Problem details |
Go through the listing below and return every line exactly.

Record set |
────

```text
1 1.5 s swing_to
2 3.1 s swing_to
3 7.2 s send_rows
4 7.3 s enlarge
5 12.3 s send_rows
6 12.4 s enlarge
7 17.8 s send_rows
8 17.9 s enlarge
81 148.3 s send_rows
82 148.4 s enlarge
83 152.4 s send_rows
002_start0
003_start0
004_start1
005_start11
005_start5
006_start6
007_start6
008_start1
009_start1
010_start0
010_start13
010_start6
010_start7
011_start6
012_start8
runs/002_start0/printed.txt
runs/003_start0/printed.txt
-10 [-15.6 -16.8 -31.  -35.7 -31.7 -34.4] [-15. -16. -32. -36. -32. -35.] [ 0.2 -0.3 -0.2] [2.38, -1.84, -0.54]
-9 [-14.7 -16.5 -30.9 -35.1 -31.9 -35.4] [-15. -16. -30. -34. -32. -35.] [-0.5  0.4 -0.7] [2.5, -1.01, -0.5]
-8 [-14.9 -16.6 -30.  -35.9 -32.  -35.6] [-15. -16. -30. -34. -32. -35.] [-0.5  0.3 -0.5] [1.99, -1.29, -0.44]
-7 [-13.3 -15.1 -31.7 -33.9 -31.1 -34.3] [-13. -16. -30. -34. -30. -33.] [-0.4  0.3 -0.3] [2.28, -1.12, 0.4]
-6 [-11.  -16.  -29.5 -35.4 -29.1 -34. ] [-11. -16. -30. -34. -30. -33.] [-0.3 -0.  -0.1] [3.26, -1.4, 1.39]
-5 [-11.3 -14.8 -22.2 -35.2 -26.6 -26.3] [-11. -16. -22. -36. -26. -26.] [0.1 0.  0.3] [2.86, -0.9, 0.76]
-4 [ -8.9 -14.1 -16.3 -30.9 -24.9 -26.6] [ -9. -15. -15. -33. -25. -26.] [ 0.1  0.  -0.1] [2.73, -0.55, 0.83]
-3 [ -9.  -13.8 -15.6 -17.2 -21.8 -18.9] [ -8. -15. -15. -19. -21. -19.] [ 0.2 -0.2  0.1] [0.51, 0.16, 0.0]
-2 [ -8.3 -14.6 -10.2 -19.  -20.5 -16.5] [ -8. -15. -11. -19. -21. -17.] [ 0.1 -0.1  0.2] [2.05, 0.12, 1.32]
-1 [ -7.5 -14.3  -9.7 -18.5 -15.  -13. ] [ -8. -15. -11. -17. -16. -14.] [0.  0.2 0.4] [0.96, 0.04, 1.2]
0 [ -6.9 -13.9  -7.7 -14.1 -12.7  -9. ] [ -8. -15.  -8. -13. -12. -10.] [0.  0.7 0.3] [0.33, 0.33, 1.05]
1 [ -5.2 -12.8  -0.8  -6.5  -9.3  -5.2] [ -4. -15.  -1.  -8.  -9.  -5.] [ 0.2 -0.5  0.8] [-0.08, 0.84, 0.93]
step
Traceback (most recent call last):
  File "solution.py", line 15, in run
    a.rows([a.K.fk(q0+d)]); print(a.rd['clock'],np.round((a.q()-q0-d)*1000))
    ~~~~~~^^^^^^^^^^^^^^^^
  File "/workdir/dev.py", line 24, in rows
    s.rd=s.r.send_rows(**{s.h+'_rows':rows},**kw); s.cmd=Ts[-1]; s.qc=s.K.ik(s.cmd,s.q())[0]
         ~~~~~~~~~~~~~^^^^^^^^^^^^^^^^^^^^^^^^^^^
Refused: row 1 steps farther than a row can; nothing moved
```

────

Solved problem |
```text
1 1.5 s swing_to
2 3.1 s swing_to
3 7.2 s send_rows
4 7.3 s enlarge
5 12.3 s send_rows
6 12.4 s enlarge
7 17.8 s send_rows
8 17.9 s enlarge
81 148.3 s send_rows
82 148.4 s enlarge
83 152.4 s send_rows
002_start0
003_start0
004_start1
005_start11
005_start5
006_start6
007_start6
008_start1
009_start1
010_start0
010_start13
010_start6
010_start7
011_start6
012_start8
runs/002_start0/printed.txt
runs/003_start0/printed.txt
-10 [-15.6 -16.8 -31.  -35.7 -31.7 -34.4] [-15. -16. -32. -36. -32. -35.] [ 0.2 -0.3 -0.2] [2.38, -1.84, -0.54]
-9 [-14.7 -16.5 -30.9 -35.1 -31.9 -35.4] [-15. -16. -30. -34. -32. -35.] [-0.5  0.4 -0.7] [2.5, -1.01, -0.5]
-8 [-14.9 -16.6 -30.  -35.9 -32.  -35.6] [-15. -16. -30. -34. -32. -35.] [-0.5  0.3 -0.5] [1.99, -1.29, -0.44]
-7 [-13.3 -15.1 -31.7 -33.9 -31.1 -34.3] [-13. -16. -30. -34. -30. -33.] [-0.4  0.3 -0.3] [2.28, -1.12, 0.4]
-6 [-11.  -16.  -29.5 -35.4 -29.1 -34. ] [-11. -16. -30. -34. -30. -33.] [-0.3 -0.  -0.1] [3.26, -1.4, 1.39]
-5 [-11.3 -14.8 -22.2 -35.2 -26.6 -26.3] [-11. -16. -22. -36. -26. -26.] [0.1 0.  0.3] [2.86, -0.9, 0.76]
-4 [ -8.9 -14.1 -16.3 -30.9 -24.9 -26.6] [ -9. -15. -15. -33. -25. -26.] [ 0.1  0.  -0.1] [2.73, -0.55, 0.83]
-3 [ -9.  -13.8 -15.6 -17.2 -21.8 -18.9] [ -8. -15. -15. -19. -21. -19.] [ 0.2 -0.2  0.1] [0.51, 0.16, 0.0]
-2 [ -8.3 -14.6 -10.2 -19.  -20.5 -16.5] [ -8. -15. -11. -19. -21. -17.] [ 0.1 -0.1  0.2] [2.05, 0.12, 1.32]
-1 [ -7.5 -14.3  -9.7 -18.5 -15.  -13. ] [ -8. -15. -11. -17. -16. -14.] [0.  0.2 0.4] [0.96, 0.04, 1.2]
0 [ -6.9 -13.9  -7.7 -14.1 -12.7  -9. ] [ -8. -15.  -8. -13. -12. -10.] [0.  0.7 0.3] [0.33, 0.33, 1.05]
1 [ -5.2 -12.8  -0.8  -6.5  -9.3  -5.2] [ -4. -15.  -1.  -8.  -9.  -5.] [ 0.2 -0.5  0.8] [-0.08, 0.84, 0.93]
step
Traceback (most recent call last):
  File "solution.py", line 15, in run
    a.rows([a.K.fk(q0+d)]); print(a.rd['clock'],np.round((a.q()-q0-d)*1000))
    ~~~~~~^^^^^^^^^^^^^^^^
  File "/workdir/dev.py", line 24, in rows
    s.rd=s.r.send_rows(**{s.h+'_rows':rows},**kw); s.cmd=Ts[-1]; s.qc=s.K.ik(s.cmd,s.q())[0]
         ~~~~~~~~~~~~~^^^^^^^^^^^^^^^^^^^^^^^^^^^
Refused: row 1 steps farther than a row can; nothing moved
```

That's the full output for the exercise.